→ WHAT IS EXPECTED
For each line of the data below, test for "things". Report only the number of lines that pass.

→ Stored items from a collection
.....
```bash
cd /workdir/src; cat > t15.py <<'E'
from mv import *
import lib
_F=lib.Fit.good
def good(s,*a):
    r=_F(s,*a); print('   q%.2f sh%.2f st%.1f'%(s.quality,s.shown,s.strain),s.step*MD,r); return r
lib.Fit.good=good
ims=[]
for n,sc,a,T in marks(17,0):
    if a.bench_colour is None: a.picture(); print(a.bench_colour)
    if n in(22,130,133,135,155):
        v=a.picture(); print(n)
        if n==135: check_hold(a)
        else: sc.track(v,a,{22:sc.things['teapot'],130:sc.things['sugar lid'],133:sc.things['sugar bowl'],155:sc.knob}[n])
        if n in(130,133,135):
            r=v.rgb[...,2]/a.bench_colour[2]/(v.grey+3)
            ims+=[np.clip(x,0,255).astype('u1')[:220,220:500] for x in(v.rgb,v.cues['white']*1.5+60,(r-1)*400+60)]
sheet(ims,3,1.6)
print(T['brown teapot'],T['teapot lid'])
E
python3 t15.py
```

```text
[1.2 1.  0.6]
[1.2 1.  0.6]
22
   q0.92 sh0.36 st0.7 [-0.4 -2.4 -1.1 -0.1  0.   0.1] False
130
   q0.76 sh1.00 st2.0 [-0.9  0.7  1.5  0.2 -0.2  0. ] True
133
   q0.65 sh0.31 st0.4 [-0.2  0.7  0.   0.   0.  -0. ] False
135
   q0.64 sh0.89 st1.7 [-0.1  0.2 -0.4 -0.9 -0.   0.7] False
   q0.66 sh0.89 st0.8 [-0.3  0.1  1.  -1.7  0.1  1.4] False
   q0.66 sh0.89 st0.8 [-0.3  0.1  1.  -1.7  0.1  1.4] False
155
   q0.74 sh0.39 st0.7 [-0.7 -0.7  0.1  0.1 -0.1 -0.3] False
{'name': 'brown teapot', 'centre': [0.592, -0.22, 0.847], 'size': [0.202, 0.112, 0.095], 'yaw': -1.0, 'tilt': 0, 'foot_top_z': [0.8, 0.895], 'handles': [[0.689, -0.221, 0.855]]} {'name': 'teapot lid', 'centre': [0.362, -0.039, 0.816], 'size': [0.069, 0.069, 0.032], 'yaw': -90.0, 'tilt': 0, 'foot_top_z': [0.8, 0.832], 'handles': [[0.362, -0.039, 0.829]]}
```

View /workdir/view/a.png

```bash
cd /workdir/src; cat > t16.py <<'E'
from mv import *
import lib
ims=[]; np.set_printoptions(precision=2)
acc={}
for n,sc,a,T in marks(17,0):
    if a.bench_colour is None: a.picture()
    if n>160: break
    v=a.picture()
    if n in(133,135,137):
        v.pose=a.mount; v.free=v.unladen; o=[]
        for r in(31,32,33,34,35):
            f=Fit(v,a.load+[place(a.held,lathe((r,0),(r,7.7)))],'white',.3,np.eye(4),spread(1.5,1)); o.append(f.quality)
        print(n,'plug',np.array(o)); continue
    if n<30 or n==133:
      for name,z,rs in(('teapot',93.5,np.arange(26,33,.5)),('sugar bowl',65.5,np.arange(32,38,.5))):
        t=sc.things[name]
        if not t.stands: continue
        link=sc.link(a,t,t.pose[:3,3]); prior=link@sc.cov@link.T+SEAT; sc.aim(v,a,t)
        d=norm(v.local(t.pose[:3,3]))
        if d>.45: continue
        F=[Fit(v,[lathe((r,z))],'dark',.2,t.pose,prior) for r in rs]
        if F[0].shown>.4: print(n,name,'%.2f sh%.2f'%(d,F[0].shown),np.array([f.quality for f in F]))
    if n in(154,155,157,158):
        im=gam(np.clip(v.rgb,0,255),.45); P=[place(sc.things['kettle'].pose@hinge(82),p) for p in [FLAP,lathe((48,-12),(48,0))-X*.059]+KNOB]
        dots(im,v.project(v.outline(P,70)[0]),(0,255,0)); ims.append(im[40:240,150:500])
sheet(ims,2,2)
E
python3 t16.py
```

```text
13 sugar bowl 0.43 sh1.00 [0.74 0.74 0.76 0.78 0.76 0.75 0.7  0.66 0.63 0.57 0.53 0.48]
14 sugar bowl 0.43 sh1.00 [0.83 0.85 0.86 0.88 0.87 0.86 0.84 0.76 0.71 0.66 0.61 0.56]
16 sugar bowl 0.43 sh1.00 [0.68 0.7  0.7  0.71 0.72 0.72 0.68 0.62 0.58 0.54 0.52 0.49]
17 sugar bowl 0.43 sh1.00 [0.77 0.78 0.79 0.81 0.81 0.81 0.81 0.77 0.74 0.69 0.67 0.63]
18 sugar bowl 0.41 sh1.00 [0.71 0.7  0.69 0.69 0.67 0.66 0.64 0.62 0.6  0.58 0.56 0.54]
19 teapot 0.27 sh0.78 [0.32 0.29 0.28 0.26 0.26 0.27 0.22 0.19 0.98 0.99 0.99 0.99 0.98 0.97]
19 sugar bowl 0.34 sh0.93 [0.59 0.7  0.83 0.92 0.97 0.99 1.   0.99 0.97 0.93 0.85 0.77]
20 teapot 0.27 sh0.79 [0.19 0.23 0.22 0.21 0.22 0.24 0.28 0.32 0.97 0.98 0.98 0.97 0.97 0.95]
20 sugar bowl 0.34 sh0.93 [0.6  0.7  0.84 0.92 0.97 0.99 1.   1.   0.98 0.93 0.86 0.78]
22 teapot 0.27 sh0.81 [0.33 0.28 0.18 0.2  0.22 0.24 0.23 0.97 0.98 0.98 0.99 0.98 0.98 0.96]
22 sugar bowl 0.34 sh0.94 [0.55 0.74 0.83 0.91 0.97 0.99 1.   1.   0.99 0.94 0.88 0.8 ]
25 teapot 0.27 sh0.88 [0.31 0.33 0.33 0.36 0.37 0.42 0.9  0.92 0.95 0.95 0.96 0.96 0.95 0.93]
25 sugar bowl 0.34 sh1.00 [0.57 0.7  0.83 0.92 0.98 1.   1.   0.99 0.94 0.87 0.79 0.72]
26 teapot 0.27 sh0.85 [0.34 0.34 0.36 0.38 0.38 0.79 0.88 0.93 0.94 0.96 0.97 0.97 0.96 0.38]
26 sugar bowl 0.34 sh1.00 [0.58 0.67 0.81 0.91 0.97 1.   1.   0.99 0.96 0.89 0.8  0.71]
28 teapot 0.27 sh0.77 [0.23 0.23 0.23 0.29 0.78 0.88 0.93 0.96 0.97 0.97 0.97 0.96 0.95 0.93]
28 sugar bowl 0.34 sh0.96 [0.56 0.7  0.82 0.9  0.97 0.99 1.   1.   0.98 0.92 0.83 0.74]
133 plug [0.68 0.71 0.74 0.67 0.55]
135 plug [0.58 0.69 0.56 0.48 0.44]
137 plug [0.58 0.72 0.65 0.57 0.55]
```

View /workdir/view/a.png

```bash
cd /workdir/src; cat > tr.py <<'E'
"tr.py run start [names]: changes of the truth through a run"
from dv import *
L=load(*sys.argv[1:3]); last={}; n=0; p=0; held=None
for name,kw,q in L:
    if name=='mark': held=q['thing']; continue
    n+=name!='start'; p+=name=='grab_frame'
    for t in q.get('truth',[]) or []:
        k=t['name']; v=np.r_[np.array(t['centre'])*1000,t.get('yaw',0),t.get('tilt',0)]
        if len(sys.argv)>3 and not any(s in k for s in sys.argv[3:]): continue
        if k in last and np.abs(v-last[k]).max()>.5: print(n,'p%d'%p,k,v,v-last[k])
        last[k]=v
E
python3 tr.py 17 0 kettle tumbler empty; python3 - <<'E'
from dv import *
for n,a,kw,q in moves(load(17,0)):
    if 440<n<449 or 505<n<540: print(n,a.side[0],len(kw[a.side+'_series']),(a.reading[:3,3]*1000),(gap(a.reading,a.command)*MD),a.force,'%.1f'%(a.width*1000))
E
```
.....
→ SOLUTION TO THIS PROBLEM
3